Mesoamerican “Scholar” Goes Apocalypto on Mel

March 24, 2007, 3:35 pm
  





By Andrew L. Jaffee

The violent history of the Maya has been sanitized as nonviolent, proving that having a “Ph.D.” after your name doesn’t really prove anything. Case in point: Alicia Estrada, an assistant professor of Central American studies at California State University, Northridge, Thursday night accused Mel Gibson “of misrepresenting the Mayan culture in the movie” Apocalypto. Estrada, in a superior display of historic ignorance, argued “that representations in the movie that the Mayans engaged in sacrificial ceremonies and had bloodthirsty tendencies were both wrong and racist.”

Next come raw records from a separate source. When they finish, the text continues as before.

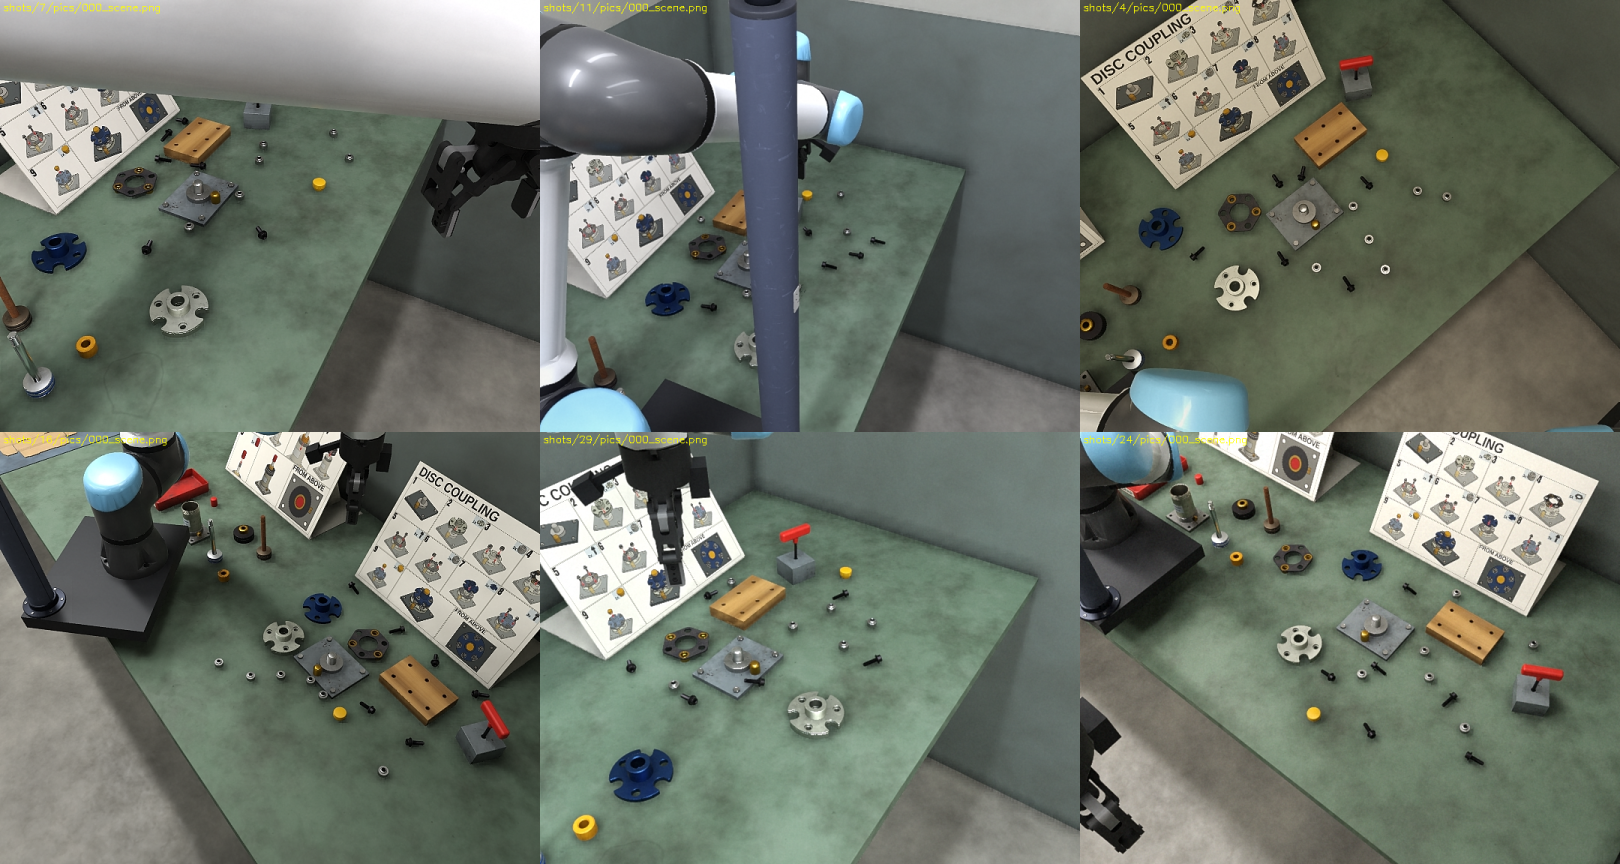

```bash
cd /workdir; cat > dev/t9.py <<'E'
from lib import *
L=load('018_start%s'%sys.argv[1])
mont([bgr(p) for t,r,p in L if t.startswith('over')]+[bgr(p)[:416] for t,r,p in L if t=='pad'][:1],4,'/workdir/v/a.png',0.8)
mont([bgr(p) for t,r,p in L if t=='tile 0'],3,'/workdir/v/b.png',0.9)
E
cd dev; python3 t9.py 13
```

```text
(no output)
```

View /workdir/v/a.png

Quite to the contrary, archeological evidence of Maya “sacrificial ceremonies” and “bloodthirsty tendencies” is ubiquitous. It all started with the discovery of murals at Bonampak in 1946:

Blood-letting at Bonampak...

In this scene, Muan, king of Bonampak, indulges in egomania, proving to his subjects what a great conqueror of neighboring Maya city-states he was. Muan’s prisoners have obviously been tortured — blood dripping from their bodies — before being carted off to be sacrificed (killed). Other murals at Bonampak show “warriors descend[ing] on farmers working in the field,” and “a gruesome illustration of the pen being mightier than the sword:”

…the official scribes of Maya kings, who were considered important to the kings’ power, were especially targeted by enemies in warfare. If captured, they were executed—after their fingers were broken and their fingernails ripped out, according to a researcher who has taken a much closer look at Maya murals. …

The mural depicts captured scribes—bound, semi-nude, and with their fingers broken and bleeding. Some have already been executed.

After the discovery of the murals at Bonampak, archeologists kept finding more and more evidence of Maya “sacrificial ceremonies” and “bloodthirsty tendencies.” A hastily-built defensive wall was discovered at Chunchucmil:

…the stones used to create the barricade were clearly robbed from nearby structures (rather than freshly quarried)…

Given this data, it has been hypothesized that the barricade was constructed rapidly at the end of Chunchucmil’s history, possibly to protect the remaining inhabitants from an invasion that arrived before the wall could be completed (Dahlin 2000), leading to the ultimate demise of the ancient city.

This wall, certainly not the only one of its type discovered (e.g., Dos Pilas), bares evidence of Maya culture going up in flames as their city-states destroyed each other, just as Gibson portrayed in Apocalypto. From Science Daily:

Translation of recently unearthed hieroglyphic stairs on an ancient Maya pyramid in Guatemala provides dramatic evidence that two great Maya city-states and their allies were locked in a brutal superpower struggle that may have set the stage for the later collapse of the classic Maya civilization.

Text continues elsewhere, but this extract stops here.